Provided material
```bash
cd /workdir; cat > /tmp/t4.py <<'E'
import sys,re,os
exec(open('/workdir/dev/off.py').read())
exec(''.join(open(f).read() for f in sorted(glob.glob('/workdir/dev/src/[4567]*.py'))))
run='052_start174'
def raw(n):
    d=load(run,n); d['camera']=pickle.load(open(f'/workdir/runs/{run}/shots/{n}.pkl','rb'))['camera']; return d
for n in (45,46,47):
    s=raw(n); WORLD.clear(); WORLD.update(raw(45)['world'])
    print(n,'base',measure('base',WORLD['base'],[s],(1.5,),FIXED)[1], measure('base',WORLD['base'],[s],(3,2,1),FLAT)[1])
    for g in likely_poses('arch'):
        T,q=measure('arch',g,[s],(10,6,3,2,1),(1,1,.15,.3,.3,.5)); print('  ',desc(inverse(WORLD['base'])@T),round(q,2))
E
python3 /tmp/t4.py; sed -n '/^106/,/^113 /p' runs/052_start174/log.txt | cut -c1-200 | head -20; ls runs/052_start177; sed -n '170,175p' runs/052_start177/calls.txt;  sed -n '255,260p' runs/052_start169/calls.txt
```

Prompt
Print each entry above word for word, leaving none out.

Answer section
```bash
cd /workdir; cat > /tmp/t4.py <<'E'
import sys,re,os
exec(open('/workdir/dev/off.py').read())
exec(''.join(open(f).read() for f in sorted(glob.glob('/workdir/dev/src/[4567]*.py'))))
run='052_start174'
def raw(n):
    d=load(run,n); d['camera']=pickle.load(open(f'/workdir/runs/{run}/shots/{n}.pkl','rb'))['camera']; return d
for n in (45,46,47):
    s=raw(n); WORLD.clear(); WORLD.update(raw(45)['world'])
    print(n,'base',measure('base',WORLD['base'],[s],(1.5,),FIXED)[1], measure('base',WORLD['base'],[s],(3,2,1),FLAT)[1])
    for g in likely_poses('arch'):
        T,q=measure('arch',g,[s],(10,6,3,2,1),(1,1,.15,.3,.3,.5)); print('  ',desc(inverse(WORLD['base'])@T),round(q,2))
E
python3 /tmp/t4.py; sed -n '/^106/,/^113 /p' runs/052_start174/log.txt | cut -c1-200 | head -20; ls runs/052_start177; sed -n '170,175p' runs/052_start177/calls.txt;  sed -n '255,260p' runs/052_start169/calls.txt
```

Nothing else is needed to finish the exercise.